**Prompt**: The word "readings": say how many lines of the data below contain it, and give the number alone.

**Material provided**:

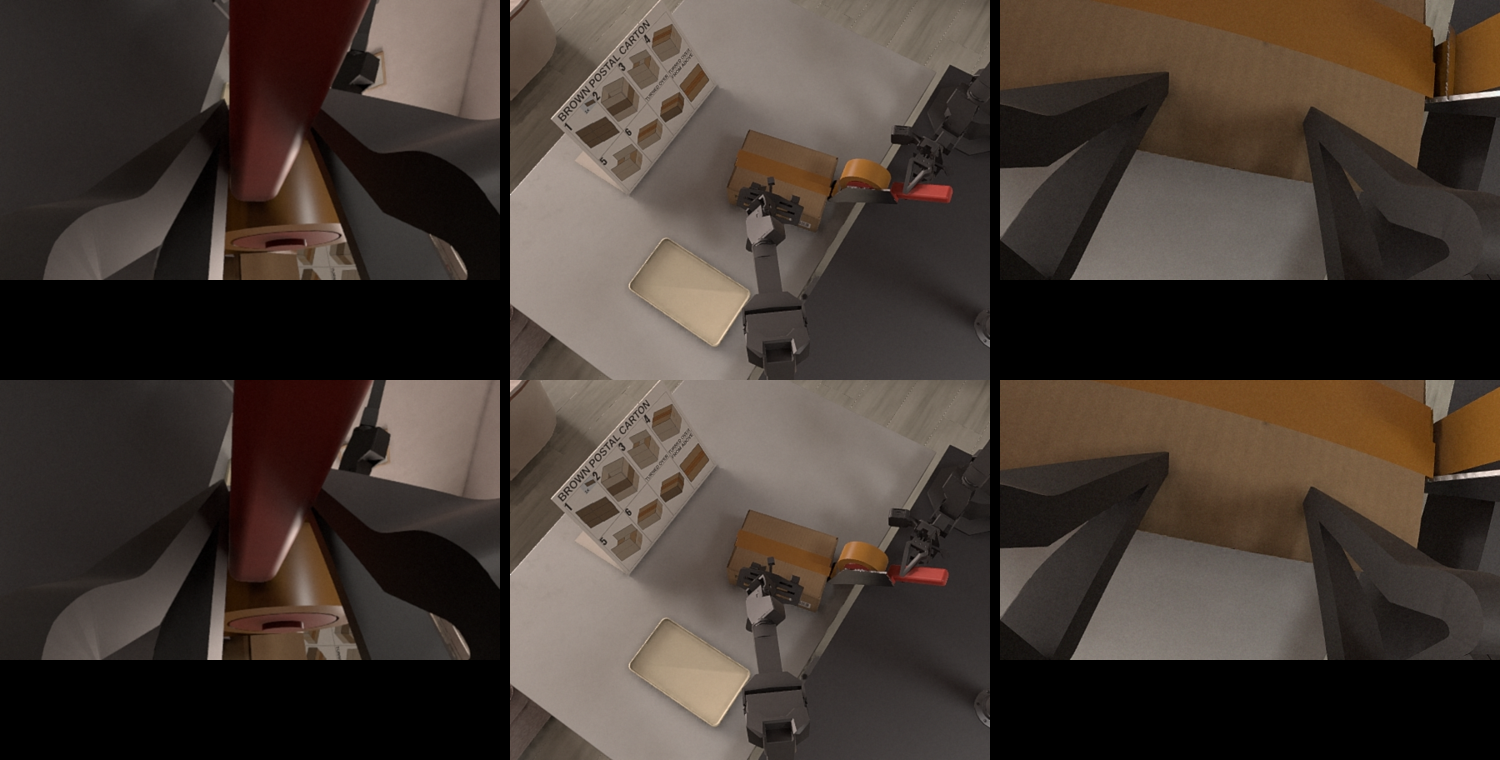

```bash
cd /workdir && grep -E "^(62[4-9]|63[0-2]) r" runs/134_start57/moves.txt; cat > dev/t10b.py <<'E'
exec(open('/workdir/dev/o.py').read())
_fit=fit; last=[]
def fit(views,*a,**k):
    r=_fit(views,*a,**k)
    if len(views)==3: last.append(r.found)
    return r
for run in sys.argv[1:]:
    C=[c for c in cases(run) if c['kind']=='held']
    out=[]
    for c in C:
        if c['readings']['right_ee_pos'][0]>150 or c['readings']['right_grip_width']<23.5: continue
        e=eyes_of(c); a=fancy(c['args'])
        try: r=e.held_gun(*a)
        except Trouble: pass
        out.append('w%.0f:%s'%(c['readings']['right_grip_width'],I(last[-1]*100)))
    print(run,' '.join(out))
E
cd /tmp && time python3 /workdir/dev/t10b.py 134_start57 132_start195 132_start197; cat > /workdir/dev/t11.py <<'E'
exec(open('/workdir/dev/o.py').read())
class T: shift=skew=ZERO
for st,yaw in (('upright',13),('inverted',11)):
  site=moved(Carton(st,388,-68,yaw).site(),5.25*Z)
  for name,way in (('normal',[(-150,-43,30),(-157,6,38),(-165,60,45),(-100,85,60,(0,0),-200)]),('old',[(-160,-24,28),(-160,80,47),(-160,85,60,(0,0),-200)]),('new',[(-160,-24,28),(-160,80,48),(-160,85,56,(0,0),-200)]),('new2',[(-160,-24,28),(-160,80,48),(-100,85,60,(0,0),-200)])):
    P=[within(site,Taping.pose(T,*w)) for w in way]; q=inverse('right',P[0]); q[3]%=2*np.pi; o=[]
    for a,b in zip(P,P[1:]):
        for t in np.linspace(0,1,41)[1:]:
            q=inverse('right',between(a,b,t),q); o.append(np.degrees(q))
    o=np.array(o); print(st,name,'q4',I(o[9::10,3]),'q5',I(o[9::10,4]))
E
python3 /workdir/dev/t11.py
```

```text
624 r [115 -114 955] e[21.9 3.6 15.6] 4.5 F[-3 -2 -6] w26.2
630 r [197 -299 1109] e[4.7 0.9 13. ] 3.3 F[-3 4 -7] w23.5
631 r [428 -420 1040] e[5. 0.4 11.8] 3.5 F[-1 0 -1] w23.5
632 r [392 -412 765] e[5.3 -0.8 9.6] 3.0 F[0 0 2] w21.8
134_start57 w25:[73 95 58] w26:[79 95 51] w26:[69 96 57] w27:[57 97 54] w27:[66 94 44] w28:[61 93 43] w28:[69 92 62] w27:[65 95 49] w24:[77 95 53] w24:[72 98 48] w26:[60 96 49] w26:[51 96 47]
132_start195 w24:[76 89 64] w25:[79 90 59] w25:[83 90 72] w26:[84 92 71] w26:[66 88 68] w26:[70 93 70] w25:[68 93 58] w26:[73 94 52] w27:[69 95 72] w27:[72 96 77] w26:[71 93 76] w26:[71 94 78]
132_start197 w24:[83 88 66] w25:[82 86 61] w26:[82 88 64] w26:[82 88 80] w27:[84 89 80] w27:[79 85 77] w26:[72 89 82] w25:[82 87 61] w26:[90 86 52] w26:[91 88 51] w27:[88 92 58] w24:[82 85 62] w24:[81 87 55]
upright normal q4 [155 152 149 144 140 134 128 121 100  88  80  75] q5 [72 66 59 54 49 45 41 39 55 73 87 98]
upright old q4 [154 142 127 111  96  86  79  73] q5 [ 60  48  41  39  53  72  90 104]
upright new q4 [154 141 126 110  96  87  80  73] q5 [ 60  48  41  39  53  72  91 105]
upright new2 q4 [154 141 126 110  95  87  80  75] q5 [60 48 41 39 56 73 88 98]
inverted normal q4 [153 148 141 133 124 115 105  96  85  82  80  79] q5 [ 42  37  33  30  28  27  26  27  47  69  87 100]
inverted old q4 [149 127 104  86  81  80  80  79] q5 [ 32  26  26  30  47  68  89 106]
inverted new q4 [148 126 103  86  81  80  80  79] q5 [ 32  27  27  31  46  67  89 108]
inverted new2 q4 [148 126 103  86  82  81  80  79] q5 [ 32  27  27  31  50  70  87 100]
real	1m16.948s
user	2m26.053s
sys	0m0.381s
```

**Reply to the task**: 2